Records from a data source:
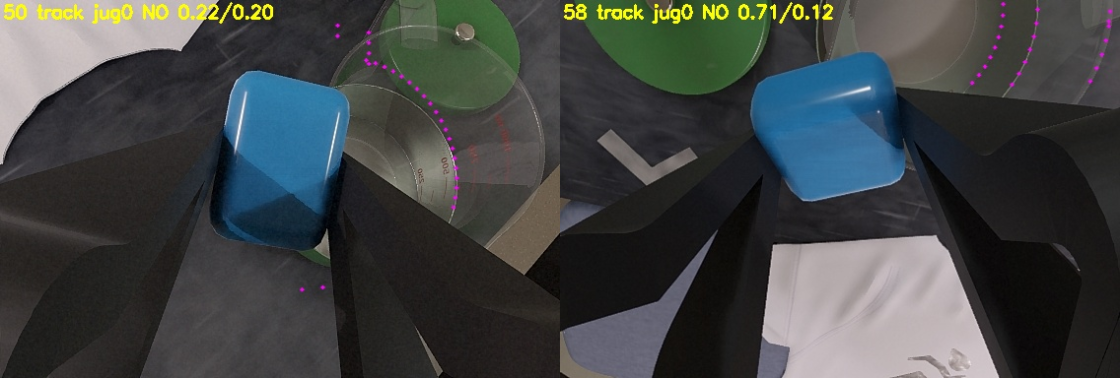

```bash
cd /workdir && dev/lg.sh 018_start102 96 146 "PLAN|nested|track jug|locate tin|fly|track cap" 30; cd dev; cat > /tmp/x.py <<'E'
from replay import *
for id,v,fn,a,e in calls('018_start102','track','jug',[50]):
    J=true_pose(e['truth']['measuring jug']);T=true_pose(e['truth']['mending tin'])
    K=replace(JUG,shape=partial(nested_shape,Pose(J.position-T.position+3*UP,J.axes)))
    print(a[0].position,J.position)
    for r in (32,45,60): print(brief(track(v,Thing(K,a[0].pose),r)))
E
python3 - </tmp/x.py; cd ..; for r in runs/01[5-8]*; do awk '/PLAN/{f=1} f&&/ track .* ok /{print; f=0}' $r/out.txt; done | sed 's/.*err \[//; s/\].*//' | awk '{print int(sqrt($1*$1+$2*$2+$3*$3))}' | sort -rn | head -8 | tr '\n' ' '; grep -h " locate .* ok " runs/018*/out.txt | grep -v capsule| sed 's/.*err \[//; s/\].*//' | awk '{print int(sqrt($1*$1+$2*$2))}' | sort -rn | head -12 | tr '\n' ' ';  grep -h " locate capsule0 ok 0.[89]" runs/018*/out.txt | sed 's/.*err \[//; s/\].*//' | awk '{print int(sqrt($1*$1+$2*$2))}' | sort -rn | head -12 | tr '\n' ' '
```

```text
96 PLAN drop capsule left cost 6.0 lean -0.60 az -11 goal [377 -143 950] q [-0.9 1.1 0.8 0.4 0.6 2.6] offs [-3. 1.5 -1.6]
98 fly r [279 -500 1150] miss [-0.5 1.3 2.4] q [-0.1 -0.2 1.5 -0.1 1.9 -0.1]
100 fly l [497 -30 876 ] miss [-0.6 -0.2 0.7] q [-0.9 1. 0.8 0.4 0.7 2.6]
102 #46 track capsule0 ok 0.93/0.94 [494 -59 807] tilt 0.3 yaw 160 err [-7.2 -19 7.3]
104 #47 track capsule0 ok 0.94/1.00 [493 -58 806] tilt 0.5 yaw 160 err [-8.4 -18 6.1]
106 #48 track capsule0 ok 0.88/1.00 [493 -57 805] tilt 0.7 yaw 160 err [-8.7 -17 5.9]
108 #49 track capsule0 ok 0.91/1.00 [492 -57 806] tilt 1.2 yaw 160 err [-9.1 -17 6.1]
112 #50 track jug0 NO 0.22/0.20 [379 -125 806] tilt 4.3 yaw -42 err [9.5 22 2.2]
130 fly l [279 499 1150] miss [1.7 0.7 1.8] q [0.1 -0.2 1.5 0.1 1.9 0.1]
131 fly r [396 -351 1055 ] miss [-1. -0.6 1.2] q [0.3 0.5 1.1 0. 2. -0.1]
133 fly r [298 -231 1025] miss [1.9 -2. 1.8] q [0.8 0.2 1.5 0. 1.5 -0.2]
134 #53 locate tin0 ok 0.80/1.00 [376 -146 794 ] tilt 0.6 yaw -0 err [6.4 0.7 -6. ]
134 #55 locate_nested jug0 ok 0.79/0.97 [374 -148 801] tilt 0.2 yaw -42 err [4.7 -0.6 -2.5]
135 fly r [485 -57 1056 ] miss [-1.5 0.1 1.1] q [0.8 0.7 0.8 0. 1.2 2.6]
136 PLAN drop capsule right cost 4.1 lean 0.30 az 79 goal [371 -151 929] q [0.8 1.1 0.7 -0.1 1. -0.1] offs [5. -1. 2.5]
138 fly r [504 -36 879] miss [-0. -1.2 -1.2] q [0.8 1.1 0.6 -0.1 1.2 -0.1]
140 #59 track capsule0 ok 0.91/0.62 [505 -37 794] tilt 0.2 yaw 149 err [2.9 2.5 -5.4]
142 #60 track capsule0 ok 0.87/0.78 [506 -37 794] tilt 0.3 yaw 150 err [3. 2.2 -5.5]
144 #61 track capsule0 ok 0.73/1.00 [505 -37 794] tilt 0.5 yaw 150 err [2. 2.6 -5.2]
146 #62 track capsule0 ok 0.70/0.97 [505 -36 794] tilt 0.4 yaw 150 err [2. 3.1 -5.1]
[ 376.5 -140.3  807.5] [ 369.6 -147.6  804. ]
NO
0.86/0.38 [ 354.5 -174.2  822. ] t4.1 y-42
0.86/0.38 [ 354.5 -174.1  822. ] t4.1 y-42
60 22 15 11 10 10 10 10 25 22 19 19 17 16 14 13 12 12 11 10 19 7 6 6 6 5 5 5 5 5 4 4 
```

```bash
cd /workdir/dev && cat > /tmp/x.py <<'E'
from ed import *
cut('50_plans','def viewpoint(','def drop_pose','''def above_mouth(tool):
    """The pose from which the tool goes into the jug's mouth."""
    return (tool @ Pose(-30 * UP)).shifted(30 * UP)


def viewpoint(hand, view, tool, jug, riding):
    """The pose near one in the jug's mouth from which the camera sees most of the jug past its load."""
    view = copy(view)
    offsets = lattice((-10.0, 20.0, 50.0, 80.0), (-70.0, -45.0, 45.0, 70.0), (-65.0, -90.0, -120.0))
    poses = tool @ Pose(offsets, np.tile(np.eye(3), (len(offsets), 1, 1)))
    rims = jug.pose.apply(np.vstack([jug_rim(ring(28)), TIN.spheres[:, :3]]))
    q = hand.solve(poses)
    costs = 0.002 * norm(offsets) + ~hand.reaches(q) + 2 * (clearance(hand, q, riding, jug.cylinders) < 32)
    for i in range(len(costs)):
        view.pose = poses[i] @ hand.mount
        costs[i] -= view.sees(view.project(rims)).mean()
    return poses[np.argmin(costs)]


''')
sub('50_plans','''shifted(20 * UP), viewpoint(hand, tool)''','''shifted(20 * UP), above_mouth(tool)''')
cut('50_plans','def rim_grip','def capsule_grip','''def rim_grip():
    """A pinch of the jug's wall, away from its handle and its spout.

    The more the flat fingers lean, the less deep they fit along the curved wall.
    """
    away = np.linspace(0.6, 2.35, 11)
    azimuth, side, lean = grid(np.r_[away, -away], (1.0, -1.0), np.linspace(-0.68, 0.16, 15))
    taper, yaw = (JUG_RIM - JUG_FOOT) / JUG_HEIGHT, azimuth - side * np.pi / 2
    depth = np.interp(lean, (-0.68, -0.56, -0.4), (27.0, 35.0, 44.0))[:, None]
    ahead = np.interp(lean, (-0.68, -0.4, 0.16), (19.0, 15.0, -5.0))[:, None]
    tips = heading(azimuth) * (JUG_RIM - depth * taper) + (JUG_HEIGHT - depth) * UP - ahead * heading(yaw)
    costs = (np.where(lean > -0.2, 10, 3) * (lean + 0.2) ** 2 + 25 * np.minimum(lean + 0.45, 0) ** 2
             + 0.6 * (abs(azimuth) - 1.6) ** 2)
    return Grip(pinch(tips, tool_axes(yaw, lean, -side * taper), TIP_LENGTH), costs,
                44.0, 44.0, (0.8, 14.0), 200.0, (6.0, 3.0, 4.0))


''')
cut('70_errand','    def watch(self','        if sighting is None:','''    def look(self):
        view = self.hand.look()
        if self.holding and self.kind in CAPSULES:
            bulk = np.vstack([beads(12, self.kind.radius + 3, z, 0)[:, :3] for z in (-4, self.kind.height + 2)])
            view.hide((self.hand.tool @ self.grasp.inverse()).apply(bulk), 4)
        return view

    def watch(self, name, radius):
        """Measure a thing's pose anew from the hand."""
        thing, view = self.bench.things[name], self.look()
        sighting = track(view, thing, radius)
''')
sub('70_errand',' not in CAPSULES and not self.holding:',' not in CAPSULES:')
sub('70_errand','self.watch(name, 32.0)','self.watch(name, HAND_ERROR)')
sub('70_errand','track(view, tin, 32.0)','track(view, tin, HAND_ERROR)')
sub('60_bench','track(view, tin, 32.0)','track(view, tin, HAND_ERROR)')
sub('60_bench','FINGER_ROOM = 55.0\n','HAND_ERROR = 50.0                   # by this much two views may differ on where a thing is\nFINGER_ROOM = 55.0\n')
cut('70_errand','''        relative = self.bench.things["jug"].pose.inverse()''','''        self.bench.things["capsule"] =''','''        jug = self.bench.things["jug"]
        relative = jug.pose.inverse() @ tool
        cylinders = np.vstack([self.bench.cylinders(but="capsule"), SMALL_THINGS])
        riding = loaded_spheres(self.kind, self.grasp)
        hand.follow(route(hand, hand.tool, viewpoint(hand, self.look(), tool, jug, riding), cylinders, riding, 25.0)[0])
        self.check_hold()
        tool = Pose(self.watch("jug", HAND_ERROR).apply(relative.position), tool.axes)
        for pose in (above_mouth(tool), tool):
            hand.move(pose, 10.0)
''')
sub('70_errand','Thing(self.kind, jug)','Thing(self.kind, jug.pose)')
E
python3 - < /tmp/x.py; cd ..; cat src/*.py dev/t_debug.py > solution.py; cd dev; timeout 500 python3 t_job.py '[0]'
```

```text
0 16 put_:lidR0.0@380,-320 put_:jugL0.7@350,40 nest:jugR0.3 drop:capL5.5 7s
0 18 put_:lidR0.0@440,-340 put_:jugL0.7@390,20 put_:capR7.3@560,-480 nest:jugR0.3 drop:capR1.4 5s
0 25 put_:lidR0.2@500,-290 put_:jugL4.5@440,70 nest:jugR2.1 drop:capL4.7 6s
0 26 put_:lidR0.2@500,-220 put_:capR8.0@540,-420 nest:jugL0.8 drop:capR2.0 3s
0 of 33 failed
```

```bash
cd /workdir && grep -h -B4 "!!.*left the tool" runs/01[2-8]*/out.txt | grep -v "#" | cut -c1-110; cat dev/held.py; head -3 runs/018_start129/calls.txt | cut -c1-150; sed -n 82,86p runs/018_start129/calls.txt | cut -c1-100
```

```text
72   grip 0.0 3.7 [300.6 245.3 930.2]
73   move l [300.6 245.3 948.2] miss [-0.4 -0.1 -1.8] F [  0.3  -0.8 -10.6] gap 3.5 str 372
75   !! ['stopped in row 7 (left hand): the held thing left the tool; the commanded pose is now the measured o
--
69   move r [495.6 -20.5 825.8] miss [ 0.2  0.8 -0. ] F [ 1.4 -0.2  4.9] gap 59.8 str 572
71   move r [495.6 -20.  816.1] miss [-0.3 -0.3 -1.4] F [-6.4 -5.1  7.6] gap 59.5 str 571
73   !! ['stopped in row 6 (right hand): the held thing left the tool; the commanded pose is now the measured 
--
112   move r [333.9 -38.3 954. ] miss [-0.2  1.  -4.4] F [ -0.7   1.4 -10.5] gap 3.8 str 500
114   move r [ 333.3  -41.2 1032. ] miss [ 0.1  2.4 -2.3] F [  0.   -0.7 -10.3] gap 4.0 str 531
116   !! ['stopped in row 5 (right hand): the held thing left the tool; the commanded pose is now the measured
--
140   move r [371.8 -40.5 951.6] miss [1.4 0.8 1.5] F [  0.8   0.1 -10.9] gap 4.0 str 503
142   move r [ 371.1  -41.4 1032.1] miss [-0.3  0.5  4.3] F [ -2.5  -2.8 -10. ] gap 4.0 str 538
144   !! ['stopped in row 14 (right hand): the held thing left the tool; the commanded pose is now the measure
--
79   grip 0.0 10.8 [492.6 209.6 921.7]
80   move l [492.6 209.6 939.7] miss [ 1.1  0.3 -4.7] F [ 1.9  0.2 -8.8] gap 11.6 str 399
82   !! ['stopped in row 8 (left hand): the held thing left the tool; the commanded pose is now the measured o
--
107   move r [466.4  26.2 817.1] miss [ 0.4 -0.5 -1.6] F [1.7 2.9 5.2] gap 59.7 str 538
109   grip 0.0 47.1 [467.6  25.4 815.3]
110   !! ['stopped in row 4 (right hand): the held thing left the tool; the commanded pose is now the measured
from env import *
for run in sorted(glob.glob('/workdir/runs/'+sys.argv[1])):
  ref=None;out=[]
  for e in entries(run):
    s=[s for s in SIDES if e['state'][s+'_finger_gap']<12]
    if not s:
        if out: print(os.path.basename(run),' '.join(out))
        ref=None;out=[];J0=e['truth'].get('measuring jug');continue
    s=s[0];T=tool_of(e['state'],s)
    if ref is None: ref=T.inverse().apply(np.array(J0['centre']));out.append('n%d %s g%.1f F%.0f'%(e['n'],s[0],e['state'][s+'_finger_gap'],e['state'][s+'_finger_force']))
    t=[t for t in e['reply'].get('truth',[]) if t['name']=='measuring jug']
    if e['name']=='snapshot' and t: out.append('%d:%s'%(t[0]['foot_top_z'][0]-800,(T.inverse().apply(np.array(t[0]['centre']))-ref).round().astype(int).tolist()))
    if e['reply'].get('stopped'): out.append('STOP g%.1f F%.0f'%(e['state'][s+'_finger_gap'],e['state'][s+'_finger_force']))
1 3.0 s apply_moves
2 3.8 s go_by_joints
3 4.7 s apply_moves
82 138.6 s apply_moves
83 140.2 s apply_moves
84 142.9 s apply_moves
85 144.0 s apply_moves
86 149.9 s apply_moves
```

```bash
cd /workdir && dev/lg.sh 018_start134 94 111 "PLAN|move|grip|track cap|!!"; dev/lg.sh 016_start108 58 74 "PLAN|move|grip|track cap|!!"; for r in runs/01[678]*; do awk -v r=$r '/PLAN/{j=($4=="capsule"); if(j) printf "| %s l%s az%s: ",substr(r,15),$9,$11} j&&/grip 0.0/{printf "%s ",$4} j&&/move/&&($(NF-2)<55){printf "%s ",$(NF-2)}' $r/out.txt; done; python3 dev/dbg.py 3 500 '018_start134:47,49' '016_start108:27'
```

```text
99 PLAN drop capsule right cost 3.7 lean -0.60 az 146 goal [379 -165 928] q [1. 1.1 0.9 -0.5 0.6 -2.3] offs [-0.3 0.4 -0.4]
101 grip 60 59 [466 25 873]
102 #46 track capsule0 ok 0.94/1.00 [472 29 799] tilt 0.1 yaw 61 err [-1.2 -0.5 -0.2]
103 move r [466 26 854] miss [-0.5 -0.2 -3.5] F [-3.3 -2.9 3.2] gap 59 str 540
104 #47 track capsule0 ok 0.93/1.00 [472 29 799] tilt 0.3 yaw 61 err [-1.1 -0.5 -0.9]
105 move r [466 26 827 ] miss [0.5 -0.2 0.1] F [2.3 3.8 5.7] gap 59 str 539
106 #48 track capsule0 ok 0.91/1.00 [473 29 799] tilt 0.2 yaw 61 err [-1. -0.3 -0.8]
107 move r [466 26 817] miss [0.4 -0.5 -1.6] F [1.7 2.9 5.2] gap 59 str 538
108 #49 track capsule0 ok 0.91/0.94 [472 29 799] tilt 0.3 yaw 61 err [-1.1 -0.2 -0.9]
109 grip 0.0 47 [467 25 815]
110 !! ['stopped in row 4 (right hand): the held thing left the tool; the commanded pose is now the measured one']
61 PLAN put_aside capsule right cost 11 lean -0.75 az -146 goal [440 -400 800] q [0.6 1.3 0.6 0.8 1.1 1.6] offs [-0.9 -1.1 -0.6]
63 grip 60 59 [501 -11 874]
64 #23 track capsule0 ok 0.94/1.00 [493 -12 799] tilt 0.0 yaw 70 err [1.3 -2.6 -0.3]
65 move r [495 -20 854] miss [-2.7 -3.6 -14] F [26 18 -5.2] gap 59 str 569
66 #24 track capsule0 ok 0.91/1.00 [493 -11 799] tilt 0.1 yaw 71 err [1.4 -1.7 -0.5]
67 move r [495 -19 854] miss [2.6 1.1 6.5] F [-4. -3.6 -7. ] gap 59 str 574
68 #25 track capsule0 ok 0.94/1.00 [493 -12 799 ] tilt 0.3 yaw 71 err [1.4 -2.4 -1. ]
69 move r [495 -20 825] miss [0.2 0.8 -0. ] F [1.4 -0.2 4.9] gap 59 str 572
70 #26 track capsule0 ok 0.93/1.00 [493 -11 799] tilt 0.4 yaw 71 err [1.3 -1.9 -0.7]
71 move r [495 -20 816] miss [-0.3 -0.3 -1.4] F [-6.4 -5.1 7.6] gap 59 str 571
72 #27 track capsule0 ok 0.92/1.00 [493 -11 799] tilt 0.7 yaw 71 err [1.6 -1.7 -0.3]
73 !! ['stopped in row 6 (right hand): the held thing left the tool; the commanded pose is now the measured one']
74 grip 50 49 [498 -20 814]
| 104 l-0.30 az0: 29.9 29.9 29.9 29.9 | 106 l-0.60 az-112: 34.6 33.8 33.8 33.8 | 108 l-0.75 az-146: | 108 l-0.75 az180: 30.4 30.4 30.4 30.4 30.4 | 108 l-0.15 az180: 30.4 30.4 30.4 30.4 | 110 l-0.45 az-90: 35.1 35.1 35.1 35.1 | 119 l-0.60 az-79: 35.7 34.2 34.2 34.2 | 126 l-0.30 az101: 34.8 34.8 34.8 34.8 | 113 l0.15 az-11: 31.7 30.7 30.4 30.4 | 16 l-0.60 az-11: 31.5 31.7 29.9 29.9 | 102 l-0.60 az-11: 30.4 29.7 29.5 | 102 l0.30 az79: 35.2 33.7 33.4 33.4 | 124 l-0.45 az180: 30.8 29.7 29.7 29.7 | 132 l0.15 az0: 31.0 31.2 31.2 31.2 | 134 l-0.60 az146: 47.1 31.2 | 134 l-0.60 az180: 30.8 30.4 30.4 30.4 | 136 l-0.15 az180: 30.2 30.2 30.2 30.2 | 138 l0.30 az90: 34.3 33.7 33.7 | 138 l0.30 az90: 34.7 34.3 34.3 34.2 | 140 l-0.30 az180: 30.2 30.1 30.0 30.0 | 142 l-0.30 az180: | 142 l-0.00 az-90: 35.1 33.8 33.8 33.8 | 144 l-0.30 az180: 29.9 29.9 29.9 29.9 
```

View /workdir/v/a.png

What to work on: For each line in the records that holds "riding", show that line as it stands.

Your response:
def viewpoint(hand, view, tool, jug, riding):
    costs = 0.002 * norm(offsets) + ~hand.reaches(q) + 2 * (clearance(hand, q, riding, jug.cylinders) < 32)
        riding = loaded_spheres(self.kind, self.grasp)
        hand.follow(route(hand, hand.tool, viewpoint(hand, self.look(), tool, jug, riding), cylinders, riding, 25.0)[0])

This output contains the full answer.